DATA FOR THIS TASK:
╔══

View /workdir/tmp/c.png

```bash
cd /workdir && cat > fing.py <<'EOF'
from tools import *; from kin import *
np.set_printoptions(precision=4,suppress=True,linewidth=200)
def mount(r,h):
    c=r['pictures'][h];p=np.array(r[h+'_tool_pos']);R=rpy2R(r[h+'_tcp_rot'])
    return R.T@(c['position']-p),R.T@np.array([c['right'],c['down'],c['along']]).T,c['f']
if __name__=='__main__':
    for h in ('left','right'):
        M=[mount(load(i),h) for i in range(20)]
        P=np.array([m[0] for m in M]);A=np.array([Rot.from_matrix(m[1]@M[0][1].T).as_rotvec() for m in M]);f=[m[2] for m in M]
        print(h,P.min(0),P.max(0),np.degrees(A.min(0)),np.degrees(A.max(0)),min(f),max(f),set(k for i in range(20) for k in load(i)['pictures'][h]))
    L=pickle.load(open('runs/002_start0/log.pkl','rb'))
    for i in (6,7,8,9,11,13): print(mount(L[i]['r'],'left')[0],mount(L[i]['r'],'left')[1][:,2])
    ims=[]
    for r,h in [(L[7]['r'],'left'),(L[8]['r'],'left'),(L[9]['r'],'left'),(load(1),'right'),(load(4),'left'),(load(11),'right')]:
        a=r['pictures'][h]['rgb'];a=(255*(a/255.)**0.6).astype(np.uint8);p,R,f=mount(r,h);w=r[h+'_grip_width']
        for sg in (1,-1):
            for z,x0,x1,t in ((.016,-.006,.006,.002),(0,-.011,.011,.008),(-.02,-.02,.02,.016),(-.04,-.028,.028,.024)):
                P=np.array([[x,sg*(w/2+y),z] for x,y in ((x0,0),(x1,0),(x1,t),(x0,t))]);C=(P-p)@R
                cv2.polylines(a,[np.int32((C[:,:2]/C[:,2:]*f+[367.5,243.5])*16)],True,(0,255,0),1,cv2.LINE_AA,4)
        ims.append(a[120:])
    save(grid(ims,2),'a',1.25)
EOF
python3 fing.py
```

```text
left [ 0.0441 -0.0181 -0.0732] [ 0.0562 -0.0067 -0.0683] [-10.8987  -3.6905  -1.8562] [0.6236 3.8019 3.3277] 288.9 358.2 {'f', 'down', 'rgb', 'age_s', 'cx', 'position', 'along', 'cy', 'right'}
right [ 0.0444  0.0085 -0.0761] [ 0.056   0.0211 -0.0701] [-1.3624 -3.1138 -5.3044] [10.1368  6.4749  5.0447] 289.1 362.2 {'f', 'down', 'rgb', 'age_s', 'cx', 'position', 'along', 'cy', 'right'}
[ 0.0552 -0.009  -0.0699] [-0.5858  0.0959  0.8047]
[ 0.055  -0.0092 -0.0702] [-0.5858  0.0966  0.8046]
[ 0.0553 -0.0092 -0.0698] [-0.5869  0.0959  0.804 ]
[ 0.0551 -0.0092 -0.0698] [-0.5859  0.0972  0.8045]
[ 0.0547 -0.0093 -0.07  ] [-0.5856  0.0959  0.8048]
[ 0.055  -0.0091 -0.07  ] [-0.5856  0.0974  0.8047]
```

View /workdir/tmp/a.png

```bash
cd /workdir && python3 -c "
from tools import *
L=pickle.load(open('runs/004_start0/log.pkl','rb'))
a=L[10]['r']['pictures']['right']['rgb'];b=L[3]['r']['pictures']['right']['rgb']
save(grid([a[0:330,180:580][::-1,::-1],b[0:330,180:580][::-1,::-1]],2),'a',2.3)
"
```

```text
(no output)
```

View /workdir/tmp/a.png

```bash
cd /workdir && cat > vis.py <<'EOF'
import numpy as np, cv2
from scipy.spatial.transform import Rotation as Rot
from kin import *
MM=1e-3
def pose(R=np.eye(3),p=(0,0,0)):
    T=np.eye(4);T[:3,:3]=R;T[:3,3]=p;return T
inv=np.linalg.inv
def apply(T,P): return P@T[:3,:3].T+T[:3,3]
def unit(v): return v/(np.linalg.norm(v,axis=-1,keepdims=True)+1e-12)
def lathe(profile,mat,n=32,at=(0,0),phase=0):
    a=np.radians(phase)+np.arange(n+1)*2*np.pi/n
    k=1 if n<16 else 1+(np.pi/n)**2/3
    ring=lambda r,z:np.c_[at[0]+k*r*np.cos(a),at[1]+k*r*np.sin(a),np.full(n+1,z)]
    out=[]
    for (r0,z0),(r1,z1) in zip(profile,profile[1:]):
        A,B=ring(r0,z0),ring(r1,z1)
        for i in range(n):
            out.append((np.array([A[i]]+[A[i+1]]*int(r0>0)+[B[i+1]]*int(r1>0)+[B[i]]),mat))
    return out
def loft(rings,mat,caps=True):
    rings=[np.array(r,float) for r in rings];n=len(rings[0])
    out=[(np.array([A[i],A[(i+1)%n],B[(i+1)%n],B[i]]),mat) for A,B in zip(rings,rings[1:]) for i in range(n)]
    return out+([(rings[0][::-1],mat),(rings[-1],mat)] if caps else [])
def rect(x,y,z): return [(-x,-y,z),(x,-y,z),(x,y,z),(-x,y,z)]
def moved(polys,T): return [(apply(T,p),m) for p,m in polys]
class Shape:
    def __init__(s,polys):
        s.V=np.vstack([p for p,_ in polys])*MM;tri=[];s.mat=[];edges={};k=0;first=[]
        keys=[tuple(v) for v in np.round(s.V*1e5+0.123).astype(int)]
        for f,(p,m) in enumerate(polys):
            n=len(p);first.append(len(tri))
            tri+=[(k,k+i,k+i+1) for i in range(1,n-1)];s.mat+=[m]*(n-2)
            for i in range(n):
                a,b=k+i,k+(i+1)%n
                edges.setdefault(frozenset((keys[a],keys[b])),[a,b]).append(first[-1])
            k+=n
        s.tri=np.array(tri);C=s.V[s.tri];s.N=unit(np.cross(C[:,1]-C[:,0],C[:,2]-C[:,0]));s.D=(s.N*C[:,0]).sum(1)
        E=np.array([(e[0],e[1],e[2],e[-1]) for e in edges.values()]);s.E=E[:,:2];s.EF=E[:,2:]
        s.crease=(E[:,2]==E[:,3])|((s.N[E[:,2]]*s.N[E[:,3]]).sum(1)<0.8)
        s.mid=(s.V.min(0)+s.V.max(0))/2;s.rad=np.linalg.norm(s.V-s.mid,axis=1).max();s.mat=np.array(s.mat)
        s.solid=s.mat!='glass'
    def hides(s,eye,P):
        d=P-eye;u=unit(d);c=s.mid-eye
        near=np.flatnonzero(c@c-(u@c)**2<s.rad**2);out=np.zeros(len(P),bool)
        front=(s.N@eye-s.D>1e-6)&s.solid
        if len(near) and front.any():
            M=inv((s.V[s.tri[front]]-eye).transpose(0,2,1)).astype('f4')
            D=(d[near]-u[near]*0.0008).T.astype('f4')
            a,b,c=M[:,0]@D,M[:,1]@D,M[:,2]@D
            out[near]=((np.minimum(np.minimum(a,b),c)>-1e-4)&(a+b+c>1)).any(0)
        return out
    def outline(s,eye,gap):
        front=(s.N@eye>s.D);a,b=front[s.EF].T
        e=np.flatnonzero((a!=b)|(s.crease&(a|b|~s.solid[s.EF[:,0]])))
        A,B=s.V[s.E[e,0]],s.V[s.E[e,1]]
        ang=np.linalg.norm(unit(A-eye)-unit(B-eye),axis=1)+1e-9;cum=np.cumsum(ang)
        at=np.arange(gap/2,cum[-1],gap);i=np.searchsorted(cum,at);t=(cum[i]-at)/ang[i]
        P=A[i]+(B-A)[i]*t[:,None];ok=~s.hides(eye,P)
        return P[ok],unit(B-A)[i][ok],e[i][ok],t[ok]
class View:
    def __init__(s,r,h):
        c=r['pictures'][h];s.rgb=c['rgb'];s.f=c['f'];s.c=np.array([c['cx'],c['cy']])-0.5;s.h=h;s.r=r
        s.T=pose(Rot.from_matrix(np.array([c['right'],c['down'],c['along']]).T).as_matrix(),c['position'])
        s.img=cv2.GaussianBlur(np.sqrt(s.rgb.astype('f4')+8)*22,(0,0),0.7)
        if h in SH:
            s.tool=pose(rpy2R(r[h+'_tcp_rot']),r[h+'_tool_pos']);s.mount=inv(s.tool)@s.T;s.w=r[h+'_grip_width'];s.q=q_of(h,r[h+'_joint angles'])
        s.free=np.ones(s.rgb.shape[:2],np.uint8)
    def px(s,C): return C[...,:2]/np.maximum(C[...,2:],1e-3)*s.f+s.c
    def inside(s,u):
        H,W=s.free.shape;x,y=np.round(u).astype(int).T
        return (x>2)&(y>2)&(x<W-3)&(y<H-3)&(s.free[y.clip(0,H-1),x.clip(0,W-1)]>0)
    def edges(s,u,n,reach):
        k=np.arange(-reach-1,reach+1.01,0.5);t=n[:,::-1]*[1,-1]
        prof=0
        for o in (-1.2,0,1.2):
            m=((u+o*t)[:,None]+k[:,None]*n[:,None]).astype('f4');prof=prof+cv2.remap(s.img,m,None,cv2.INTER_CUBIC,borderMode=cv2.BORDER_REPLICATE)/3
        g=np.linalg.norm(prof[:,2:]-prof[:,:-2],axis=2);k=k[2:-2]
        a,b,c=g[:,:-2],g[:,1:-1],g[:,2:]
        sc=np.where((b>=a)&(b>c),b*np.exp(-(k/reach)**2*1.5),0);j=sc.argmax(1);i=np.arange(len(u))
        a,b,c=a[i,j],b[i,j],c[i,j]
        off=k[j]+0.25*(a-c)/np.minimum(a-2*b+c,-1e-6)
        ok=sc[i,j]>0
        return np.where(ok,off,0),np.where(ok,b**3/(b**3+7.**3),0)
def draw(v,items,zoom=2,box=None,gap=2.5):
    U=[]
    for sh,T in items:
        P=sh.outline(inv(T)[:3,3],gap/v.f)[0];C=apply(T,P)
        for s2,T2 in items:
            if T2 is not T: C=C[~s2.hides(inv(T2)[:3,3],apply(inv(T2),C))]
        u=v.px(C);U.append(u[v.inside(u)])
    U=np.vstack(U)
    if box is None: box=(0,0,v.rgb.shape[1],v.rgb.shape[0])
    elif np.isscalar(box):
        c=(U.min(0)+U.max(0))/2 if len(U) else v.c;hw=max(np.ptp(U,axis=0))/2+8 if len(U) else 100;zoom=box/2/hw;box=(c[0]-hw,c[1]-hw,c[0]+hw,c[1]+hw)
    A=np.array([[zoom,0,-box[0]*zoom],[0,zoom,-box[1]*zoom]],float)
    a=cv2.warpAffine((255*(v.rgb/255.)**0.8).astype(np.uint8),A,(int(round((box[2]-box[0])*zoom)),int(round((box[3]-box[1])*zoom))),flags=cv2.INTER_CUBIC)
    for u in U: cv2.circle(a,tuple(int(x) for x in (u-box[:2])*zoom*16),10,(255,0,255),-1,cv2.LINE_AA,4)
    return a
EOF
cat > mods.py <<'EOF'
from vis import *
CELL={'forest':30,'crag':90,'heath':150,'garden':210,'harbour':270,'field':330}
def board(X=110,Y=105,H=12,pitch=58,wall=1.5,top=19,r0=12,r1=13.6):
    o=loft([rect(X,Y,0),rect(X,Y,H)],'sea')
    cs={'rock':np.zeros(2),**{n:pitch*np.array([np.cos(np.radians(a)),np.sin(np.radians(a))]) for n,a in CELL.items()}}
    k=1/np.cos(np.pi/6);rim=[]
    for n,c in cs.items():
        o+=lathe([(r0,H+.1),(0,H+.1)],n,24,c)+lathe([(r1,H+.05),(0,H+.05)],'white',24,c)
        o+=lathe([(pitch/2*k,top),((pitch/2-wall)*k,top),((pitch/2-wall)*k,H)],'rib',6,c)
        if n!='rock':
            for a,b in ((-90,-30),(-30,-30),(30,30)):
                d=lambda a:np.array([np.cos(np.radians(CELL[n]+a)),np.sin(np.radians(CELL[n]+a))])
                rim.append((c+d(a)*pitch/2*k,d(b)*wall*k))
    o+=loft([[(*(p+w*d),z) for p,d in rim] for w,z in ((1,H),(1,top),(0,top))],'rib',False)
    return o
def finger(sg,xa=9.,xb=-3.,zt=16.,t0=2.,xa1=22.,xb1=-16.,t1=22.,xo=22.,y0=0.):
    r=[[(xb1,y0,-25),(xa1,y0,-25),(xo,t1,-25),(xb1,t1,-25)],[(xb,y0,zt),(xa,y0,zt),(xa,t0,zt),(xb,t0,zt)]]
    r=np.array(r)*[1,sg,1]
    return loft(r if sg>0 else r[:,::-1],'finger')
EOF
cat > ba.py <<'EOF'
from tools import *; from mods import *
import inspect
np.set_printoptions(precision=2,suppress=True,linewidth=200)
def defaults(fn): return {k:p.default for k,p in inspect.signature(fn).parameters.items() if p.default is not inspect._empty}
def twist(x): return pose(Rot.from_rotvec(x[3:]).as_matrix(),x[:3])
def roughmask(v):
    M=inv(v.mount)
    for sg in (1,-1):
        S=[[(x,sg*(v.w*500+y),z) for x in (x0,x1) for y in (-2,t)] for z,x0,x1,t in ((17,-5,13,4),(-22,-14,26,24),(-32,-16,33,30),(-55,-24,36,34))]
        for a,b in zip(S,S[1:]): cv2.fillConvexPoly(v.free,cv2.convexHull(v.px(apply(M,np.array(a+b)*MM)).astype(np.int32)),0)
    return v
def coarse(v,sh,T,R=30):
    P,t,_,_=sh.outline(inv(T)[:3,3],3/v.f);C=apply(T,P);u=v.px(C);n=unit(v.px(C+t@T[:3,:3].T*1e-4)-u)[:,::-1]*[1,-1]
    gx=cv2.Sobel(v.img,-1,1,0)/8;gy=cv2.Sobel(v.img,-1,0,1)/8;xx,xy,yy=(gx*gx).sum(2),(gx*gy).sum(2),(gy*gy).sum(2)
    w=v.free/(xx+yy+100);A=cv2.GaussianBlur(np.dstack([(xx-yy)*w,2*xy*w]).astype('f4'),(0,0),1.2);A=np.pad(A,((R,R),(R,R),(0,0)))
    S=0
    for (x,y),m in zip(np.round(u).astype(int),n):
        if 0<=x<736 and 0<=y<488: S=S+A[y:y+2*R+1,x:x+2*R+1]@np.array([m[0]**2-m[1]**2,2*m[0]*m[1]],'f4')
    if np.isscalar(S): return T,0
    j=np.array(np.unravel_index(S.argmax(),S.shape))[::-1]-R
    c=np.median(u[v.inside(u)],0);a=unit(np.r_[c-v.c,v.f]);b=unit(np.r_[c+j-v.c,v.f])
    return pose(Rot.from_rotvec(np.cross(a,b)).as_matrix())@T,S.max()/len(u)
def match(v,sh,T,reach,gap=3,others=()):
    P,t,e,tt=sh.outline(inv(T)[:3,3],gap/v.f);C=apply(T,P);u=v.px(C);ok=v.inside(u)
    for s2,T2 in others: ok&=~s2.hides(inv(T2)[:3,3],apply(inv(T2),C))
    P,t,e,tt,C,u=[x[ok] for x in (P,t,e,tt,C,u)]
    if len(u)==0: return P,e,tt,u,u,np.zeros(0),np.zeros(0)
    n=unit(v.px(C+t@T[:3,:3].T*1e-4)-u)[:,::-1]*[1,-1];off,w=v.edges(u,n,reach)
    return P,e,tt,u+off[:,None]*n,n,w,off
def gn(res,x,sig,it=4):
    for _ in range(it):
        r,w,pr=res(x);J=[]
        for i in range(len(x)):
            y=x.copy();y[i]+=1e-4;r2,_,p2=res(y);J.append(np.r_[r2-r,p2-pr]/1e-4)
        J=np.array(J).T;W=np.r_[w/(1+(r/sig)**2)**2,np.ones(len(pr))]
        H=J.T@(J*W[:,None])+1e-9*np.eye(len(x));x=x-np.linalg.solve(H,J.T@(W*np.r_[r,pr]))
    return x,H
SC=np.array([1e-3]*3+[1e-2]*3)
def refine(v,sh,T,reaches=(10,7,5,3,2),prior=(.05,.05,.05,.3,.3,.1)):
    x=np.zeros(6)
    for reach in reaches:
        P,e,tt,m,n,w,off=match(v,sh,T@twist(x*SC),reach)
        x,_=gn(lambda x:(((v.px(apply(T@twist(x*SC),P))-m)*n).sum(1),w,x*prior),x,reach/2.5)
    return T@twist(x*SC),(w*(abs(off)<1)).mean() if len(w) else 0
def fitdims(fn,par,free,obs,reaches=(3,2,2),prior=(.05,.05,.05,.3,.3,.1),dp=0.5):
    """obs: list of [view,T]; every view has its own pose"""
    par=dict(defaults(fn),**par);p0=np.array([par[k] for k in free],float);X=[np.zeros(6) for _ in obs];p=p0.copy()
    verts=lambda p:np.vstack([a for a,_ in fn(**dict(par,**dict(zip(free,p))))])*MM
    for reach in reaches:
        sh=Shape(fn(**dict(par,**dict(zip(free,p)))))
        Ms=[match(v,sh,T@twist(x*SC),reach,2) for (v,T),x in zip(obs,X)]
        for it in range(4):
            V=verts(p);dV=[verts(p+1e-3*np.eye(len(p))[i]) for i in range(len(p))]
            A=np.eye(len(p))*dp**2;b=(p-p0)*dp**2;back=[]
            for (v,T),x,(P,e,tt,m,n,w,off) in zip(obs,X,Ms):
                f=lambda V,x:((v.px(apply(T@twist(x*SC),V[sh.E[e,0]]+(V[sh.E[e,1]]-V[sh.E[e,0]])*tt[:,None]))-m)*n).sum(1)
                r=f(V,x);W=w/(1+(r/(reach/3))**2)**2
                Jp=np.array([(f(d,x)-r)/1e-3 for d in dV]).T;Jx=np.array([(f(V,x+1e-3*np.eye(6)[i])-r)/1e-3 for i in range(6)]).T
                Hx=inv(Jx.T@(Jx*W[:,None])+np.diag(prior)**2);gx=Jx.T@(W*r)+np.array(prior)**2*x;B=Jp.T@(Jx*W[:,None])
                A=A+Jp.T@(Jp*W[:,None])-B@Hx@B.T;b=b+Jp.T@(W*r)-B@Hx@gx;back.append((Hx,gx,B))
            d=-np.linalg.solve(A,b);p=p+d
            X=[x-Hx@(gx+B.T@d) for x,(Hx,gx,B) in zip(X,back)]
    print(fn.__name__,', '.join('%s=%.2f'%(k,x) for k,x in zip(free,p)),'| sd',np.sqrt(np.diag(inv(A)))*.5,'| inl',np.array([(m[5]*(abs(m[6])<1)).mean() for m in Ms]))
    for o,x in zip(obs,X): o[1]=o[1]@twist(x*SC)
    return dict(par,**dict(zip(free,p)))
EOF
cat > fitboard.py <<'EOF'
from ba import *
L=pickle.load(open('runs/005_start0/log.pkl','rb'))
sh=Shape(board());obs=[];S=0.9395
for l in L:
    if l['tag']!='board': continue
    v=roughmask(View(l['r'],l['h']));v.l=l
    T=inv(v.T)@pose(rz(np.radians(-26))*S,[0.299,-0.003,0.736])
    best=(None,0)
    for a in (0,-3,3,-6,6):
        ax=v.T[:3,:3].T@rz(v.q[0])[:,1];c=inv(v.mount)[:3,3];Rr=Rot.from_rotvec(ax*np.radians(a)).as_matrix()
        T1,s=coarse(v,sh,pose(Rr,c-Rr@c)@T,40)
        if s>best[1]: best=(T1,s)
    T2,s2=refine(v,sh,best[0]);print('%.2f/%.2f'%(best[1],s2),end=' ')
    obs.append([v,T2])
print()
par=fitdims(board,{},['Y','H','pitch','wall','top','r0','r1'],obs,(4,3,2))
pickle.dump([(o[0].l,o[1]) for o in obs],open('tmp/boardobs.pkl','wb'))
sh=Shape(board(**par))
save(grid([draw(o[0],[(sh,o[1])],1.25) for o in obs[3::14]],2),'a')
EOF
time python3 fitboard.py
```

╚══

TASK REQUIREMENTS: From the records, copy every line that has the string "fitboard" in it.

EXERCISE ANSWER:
cat > fitboard.py <<'EOF'
time python3 fitboard.py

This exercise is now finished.